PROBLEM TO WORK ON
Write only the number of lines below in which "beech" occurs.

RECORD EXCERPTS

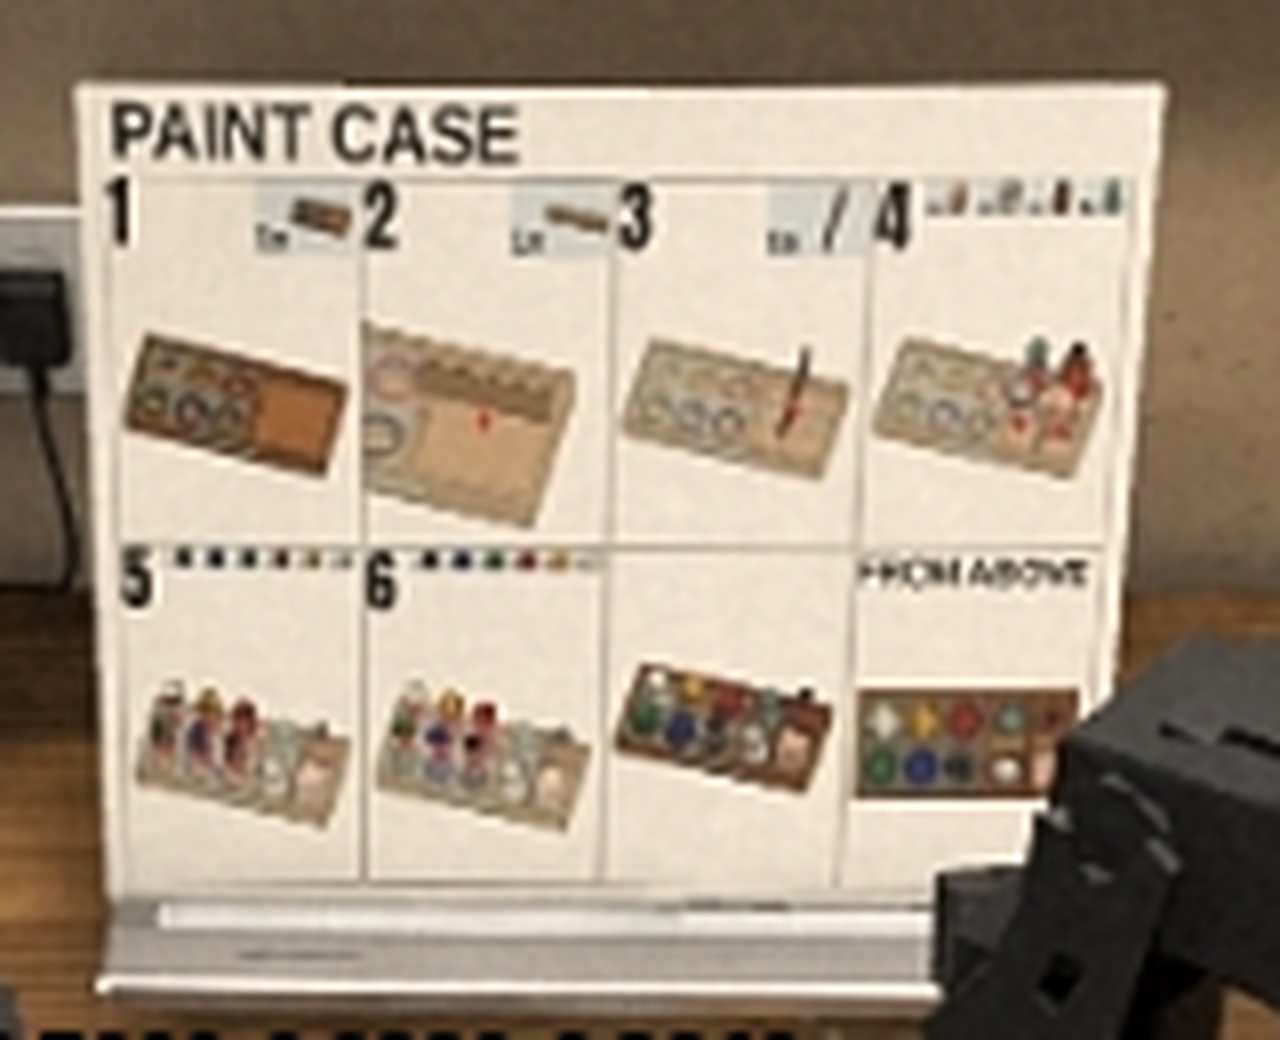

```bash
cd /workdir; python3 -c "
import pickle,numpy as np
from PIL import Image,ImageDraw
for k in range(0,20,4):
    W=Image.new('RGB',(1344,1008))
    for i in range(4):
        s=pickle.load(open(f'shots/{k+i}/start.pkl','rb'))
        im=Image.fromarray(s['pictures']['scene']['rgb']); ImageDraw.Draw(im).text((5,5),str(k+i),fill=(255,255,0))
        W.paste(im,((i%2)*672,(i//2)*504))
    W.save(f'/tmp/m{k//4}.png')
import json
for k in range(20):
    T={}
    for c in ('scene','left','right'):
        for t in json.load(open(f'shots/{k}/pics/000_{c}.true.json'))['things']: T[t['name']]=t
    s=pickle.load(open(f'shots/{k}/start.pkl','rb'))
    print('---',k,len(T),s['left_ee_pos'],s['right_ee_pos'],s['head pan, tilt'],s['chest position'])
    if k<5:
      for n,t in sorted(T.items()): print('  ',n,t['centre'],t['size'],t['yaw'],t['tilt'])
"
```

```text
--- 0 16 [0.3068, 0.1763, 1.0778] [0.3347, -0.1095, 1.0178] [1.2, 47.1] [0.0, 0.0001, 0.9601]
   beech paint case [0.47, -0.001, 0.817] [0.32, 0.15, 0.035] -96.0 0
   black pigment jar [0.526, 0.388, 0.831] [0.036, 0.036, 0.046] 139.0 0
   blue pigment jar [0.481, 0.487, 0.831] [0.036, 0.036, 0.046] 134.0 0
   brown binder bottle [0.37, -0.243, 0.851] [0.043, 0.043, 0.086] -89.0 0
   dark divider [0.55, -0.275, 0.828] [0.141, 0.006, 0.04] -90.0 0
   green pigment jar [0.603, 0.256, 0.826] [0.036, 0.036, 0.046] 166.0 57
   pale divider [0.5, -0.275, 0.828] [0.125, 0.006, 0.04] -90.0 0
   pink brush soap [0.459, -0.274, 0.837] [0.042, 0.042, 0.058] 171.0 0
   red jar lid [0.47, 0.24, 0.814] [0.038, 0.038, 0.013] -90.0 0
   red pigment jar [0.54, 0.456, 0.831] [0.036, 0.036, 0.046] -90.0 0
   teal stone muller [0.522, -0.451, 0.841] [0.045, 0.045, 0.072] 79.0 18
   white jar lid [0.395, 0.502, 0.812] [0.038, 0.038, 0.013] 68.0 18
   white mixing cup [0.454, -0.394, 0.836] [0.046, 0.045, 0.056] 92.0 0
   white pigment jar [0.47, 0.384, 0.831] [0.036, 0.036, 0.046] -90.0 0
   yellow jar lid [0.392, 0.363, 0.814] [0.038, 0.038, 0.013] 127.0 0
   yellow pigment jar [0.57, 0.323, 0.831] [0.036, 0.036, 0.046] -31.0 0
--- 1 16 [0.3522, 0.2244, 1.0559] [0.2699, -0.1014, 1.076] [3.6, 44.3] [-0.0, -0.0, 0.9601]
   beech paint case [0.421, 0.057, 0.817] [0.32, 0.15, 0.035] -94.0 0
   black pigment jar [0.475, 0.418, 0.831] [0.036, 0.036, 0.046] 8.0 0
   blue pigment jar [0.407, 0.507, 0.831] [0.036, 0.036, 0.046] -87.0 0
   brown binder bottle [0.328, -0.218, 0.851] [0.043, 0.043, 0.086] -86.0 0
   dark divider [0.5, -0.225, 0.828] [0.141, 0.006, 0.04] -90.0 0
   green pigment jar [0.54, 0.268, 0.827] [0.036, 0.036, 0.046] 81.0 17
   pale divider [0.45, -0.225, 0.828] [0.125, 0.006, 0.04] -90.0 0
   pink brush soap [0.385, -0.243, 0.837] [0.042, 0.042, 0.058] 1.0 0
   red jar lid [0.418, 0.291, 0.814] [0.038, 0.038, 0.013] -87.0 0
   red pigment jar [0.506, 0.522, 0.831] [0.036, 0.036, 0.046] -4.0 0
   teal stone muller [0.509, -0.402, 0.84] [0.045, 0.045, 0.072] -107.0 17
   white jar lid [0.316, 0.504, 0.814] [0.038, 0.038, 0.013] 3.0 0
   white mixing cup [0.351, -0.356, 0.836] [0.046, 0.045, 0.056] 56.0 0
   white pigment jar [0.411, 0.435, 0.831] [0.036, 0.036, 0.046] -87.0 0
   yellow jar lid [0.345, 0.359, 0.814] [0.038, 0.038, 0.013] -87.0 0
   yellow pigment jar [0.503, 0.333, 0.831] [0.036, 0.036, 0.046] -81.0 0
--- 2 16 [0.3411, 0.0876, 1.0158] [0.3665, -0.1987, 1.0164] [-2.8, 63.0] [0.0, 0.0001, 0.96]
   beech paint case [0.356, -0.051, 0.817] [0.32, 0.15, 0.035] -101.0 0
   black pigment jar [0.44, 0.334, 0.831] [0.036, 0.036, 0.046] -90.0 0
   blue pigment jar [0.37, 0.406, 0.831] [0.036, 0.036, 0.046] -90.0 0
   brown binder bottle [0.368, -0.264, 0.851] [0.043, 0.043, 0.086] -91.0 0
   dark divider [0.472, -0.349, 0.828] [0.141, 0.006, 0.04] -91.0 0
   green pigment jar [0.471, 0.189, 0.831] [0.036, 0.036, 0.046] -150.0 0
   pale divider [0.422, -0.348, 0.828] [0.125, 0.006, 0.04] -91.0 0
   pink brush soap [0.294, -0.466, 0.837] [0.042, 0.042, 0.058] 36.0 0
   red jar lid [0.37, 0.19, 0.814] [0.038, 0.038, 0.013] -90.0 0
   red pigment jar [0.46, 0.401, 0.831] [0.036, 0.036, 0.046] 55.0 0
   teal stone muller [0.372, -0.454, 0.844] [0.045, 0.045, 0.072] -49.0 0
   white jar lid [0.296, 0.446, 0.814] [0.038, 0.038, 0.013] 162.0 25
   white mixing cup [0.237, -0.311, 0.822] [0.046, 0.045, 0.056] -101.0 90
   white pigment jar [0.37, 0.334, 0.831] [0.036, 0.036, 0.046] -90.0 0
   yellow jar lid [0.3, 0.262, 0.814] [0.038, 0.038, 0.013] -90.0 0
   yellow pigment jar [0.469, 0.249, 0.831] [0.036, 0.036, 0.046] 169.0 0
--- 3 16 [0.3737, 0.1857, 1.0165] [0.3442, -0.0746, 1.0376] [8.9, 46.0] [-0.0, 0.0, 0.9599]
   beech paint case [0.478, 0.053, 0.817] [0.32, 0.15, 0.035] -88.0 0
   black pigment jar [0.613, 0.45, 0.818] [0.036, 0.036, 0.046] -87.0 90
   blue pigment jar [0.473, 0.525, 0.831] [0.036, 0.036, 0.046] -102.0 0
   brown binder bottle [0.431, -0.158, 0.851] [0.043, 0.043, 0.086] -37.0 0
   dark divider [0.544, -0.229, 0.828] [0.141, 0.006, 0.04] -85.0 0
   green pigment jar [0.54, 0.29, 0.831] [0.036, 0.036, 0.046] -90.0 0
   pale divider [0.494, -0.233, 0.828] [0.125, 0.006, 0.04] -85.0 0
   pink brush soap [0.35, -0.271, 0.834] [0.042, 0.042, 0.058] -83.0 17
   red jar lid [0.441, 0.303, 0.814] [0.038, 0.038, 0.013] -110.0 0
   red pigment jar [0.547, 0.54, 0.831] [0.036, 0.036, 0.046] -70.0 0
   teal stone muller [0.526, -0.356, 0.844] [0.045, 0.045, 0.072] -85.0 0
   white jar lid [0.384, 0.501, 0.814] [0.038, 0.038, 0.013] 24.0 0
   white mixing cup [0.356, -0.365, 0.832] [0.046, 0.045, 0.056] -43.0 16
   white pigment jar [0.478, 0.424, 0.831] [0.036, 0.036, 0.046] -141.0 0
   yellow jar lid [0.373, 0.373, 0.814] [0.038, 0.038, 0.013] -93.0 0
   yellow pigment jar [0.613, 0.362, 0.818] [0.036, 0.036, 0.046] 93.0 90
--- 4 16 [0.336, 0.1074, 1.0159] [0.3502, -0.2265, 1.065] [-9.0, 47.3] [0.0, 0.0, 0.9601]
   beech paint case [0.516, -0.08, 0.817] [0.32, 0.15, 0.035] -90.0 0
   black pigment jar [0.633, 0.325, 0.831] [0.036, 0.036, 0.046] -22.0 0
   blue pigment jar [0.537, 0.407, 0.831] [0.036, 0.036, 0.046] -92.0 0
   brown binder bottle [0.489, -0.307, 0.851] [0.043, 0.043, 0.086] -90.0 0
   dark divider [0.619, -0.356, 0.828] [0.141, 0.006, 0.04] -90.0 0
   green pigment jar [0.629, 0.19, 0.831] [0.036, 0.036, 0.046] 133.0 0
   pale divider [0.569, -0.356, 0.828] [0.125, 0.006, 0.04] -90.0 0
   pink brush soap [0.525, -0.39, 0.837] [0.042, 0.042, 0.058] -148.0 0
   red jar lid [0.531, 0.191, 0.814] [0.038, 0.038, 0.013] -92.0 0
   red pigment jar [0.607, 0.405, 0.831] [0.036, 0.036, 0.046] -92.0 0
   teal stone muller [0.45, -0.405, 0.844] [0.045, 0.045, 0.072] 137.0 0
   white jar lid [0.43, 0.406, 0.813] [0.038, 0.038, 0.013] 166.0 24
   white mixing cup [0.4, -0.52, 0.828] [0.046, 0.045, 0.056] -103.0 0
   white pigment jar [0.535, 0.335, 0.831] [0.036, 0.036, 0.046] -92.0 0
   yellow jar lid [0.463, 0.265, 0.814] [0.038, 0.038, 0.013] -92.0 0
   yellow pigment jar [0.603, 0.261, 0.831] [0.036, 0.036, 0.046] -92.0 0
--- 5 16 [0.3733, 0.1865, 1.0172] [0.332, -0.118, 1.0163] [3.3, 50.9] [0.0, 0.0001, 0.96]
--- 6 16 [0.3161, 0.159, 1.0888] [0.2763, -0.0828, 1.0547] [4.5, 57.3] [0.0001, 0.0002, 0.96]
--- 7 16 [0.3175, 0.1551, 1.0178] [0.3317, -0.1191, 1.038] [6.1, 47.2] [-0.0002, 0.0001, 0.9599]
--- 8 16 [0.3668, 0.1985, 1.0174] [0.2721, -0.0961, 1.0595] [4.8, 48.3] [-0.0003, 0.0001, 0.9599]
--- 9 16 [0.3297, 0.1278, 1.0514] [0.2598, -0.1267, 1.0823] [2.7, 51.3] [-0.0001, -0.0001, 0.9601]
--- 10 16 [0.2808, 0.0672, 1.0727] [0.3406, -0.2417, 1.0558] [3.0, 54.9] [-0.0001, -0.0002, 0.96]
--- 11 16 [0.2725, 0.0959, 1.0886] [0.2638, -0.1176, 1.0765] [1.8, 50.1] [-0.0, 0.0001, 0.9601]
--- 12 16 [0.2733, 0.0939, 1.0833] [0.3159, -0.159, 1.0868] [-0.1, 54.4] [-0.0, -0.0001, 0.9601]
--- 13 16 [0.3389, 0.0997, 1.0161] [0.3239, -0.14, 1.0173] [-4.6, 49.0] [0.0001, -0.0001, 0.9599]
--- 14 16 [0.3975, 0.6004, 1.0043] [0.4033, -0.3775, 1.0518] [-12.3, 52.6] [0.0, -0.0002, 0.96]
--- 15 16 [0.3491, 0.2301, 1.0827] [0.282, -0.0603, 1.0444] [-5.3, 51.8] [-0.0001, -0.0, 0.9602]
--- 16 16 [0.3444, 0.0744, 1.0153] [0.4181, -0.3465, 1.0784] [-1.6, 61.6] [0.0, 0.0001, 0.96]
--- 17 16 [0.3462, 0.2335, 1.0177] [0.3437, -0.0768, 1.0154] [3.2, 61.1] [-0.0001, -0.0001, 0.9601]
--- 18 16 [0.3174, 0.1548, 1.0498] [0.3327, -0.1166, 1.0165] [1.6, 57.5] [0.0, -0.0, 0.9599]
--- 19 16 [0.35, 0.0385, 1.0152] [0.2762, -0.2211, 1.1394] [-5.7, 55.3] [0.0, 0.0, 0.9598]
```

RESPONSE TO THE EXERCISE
5